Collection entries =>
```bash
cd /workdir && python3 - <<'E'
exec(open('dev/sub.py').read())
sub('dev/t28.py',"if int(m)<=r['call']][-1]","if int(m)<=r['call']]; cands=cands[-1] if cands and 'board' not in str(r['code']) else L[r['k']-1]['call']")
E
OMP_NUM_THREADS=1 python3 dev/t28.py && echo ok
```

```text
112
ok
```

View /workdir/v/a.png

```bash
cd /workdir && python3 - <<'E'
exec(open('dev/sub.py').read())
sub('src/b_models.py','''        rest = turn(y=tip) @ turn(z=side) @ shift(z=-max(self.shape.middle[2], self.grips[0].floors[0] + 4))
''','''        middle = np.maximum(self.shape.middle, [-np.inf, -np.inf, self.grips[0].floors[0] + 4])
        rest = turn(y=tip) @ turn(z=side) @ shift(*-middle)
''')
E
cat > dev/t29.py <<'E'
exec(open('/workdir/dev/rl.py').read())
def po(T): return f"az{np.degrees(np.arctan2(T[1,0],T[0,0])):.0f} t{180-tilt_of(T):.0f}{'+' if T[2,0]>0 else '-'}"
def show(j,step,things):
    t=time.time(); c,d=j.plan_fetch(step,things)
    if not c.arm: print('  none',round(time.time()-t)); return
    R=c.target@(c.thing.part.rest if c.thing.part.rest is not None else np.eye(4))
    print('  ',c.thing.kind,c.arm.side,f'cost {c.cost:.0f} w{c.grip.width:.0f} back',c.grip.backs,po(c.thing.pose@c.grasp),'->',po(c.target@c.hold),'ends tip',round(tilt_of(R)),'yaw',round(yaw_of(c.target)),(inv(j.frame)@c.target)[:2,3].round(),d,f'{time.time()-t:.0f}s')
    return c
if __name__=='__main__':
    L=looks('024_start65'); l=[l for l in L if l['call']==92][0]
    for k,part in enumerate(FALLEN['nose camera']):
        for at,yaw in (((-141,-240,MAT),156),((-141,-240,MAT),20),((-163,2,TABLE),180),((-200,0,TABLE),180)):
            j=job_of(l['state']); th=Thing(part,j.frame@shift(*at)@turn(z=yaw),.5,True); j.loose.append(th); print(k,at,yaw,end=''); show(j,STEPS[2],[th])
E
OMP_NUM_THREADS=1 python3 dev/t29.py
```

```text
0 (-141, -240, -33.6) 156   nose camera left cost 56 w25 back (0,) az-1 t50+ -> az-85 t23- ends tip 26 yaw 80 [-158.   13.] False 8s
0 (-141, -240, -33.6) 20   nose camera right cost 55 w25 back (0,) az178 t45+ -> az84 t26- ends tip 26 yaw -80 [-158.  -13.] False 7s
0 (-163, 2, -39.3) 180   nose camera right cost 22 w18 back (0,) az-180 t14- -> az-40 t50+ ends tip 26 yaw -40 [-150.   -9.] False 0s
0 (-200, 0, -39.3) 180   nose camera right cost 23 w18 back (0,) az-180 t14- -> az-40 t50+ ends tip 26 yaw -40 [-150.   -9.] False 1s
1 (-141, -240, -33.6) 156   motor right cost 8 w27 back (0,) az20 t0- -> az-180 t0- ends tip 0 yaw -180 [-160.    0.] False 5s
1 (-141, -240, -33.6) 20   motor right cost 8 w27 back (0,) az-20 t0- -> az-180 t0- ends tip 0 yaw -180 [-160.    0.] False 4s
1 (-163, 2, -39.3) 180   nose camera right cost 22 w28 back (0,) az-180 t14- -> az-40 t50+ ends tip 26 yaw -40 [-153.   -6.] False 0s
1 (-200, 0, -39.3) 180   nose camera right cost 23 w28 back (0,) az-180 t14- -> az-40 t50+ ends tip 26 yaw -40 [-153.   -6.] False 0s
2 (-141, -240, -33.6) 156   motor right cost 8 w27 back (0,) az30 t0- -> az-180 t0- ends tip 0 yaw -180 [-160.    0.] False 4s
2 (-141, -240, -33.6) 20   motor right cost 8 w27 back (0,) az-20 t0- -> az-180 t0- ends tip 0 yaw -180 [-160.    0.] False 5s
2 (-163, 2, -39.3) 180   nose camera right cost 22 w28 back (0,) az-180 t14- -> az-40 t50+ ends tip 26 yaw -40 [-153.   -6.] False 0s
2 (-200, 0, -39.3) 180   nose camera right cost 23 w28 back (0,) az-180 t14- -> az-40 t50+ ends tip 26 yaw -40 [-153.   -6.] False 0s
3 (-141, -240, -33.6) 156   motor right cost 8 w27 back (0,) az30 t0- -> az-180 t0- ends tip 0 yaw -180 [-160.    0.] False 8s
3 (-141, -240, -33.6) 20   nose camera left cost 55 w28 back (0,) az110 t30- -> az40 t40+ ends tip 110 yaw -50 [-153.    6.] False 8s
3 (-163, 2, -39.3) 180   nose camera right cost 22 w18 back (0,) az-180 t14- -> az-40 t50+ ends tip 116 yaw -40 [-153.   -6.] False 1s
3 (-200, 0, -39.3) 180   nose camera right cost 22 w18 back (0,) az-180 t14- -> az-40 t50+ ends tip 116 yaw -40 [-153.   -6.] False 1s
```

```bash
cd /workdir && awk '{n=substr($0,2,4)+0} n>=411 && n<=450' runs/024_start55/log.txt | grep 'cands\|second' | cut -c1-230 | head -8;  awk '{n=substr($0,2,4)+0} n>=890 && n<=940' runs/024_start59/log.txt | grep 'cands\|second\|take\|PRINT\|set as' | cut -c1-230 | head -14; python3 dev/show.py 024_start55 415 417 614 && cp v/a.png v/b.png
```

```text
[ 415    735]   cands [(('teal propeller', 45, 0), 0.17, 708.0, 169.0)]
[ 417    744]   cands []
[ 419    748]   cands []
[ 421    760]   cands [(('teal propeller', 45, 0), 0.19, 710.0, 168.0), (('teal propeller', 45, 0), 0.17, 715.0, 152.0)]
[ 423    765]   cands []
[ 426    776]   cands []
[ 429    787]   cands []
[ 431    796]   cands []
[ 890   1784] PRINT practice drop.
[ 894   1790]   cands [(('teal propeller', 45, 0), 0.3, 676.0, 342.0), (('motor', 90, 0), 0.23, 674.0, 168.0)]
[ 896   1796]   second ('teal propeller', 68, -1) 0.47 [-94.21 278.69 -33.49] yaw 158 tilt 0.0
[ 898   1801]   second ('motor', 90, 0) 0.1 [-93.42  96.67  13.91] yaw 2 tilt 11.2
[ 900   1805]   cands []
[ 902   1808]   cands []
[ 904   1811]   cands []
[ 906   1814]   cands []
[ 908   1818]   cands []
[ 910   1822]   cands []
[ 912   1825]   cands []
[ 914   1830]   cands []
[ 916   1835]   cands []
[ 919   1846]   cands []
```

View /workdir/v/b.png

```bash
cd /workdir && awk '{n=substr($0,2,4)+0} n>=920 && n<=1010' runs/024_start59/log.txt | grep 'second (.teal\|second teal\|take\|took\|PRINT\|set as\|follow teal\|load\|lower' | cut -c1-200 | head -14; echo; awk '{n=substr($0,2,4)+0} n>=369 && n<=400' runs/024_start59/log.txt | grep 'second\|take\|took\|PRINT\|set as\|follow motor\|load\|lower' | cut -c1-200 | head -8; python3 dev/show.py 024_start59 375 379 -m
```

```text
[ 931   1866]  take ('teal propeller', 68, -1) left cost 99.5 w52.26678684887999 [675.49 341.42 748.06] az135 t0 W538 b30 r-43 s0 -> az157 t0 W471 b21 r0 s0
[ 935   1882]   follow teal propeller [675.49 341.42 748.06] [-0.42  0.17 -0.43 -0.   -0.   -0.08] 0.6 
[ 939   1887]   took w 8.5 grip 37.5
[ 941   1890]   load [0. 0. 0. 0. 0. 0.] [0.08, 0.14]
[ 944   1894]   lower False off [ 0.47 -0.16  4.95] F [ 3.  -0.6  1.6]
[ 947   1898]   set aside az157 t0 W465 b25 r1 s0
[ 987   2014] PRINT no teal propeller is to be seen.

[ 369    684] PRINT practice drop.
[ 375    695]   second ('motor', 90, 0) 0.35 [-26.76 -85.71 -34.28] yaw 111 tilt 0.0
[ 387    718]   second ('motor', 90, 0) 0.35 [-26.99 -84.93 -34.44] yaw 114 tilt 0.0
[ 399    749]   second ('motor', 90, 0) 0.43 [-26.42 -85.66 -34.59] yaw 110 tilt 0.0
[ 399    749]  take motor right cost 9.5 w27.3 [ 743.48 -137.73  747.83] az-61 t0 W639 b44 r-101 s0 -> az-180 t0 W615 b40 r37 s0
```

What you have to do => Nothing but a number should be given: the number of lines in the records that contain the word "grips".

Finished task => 2